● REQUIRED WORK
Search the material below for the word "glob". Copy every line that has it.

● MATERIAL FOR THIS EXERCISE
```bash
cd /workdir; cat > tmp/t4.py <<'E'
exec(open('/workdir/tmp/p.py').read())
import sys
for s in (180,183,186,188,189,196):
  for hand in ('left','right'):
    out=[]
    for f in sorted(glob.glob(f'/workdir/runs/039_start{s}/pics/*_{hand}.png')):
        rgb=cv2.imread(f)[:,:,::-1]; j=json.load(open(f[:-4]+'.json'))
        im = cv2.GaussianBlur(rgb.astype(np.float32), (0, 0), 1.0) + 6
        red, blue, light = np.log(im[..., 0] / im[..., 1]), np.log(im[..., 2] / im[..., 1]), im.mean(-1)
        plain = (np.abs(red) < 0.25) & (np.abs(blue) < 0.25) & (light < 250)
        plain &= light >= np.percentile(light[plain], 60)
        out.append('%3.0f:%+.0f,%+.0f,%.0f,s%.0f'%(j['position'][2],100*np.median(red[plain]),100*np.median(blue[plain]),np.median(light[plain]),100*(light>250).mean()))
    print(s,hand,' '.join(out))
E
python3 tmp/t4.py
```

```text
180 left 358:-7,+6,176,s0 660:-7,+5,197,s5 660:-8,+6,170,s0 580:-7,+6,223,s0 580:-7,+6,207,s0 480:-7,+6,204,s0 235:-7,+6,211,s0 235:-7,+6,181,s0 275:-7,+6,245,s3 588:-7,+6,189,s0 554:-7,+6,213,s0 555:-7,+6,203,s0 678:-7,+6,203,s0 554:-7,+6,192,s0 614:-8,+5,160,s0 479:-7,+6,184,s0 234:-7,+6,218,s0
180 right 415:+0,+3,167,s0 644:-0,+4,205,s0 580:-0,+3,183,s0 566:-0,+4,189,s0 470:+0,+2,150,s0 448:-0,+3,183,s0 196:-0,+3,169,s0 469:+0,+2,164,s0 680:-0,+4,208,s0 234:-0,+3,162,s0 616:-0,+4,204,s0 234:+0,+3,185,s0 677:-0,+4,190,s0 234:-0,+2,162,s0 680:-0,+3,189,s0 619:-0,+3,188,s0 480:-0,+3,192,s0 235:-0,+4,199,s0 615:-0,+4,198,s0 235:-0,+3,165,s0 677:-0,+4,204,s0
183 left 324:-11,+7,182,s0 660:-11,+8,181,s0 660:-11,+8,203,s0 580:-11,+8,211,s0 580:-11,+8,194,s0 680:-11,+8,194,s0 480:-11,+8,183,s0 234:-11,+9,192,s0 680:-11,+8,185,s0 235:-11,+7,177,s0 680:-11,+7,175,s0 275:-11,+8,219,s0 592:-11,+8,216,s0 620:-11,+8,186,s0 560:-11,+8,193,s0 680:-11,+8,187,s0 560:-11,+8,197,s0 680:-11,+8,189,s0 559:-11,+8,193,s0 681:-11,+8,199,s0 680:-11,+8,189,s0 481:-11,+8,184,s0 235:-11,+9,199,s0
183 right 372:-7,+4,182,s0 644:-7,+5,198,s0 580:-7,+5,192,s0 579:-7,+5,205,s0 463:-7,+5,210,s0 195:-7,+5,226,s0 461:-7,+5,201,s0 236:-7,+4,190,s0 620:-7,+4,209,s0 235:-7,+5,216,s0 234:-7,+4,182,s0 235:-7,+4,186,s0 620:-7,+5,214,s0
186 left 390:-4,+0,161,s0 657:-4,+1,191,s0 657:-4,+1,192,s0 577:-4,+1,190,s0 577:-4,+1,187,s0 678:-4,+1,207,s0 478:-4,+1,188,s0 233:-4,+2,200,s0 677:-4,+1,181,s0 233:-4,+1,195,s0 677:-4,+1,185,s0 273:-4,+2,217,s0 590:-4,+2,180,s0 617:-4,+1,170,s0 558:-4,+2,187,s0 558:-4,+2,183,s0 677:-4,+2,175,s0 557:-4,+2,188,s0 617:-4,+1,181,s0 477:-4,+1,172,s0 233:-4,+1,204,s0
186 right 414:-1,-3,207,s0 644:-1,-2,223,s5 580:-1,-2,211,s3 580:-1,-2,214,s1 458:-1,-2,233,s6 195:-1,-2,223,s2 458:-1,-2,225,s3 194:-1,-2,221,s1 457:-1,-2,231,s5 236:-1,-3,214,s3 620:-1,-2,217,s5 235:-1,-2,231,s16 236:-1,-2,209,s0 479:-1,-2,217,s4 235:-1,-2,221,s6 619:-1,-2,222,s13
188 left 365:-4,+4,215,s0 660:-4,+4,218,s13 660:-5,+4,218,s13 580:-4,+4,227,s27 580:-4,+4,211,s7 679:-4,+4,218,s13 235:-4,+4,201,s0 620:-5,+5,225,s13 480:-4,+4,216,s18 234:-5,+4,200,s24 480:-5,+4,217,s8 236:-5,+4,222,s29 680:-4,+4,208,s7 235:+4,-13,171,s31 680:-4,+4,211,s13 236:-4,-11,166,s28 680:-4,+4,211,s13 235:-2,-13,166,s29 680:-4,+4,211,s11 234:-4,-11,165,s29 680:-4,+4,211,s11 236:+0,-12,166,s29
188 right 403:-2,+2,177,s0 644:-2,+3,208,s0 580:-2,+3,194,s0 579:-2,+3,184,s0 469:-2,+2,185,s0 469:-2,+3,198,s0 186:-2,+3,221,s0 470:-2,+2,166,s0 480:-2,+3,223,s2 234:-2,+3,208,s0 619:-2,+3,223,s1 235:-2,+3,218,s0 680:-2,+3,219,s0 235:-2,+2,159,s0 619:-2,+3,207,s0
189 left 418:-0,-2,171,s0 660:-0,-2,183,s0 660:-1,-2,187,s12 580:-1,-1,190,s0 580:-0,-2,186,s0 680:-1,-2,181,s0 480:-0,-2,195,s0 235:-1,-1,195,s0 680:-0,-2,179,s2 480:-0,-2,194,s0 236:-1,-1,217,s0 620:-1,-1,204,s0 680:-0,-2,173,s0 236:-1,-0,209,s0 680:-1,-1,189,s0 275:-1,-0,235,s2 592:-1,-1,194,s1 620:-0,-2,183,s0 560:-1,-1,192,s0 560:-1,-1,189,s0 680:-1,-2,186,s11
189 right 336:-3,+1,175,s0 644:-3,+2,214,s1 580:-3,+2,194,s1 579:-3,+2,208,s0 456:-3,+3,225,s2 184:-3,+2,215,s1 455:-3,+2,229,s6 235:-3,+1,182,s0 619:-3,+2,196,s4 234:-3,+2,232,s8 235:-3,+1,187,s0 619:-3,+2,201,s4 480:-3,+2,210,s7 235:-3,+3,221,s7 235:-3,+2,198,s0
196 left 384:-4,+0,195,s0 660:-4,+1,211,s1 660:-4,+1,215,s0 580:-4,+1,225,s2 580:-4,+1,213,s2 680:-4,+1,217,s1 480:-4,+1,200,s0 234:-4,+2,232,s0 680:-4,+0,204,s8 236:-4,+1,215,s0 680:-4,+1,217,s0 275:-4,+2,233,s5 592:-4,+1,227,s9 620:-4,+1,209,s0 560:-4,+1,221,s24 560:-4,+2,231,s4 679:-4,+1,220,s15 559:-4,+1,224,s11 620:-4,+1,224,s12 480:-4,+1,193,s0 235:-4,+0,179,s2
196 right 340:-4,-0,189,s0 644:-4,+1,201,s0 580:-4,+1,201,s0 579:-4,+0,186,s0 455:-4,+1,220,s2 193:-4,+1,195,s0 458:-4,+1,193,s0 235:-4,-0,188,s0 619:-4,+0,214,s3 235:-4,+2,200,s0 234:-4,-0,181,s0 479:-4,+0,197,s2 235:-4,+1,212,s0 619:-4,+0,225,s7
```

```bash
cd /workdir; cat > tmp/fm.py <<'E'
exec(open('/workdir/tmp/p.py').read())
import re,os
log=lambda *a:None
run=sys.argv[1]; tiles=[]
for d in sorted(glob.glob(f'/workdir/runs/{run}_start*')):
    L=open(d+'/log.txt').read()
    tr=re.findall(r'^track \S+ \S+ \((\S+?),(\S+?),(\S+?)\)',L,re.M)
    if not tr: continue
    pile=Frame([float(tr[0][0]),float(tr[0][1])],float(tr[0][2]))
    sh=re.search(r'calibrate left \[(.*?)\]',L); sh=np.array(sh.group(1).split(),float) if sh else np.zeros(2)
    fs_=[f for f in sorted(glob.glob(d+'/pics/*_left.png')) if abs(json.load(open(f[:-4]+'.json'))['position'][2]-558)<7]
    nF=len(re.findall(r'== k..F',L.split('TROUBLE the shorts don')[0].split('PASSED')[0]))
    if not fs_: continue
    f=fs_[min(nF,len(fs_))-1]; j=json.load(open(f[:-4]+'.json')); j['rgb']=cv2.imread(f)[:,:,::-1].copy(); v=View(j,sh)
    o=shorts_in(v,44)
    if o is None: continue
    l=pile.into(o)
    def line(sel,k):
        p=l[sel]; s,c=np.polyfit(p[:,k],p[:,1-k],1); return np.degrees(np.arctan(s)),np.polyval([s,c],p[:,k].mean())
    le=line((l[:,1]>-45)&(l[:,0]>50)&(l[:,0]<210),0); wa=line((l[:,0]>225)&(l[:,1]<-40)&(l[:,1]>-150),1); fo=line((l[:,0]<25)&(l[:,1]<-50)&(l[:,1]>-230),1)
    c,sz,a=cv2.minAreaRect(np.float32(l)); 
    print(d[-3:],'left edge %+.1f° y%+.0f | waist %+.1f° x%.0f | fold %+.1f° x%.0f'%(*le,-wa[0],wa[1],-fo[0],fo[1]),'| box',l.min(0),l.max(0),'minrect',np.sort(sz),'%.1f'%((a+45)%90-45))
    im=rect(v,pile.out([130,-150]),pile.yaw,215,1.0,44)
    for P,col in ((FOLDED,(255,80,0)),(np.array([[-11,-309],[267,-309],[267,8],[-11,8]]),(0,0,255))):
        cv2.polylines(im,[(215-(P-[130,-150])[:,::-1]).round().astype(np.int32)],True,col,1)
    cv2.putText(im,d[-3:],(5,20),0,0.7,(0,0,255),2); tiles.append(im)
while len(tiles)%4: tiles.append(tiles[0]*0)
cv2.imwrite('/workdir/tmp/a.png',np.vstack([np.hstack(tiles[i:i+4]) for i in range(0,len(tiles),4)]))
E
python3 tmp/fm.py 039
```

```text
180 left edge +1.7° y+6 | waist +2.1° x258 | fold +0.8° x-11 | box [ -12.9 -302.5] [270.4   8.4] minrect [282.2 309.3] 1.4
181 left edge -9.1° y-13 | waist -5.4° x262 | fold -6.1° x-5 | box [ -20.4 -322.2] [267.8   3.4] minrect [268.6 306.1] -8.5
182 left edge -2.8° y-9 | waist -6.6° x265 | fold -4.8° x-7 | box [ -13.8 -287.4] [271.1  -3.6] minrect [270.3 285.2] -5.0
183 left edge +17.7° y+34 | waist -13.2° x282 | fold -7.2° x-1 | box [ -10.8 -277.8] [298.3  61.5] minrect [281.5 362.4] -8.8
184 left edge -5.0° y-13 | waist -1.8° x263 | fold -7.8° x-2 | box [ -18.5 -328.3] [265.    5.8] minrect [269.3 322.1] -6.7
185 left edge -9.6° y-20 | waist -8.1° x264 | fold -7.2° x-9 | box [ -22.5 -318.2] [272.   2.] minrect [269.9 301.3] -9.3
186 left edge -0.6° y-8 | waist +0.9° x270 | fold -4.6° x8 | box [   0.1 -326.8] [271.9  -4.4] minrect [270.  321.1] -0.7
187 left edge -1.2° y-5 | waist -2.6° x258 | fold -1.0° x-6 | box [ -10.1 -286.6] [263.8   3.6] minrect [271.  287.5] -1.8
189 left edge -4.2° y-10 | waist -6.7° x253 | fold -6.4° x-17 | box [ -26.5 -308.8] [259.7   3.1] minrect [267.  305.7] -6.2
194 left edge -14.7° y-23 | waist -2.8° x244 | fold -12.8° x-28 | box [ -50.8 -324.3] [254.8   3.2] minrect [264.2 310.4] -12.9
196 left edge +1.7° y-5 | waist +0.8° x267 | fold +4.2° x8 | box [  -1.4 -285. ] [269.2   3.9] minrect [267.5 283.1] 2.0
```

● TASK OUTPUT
    for f in sorted(glob.glob(f'/workdir/runs/039_start{s}/pics/*_{hand}.png')):
for d in sorted(glob.glob(f'/workdir/runs/{run}_start*')):
    fs_=[f for f in sorted(glob.glob(d+'/pics/*_left.png')) if abs(json.load(open(f[:-4]+'.json'))['position'][2]-558)<7]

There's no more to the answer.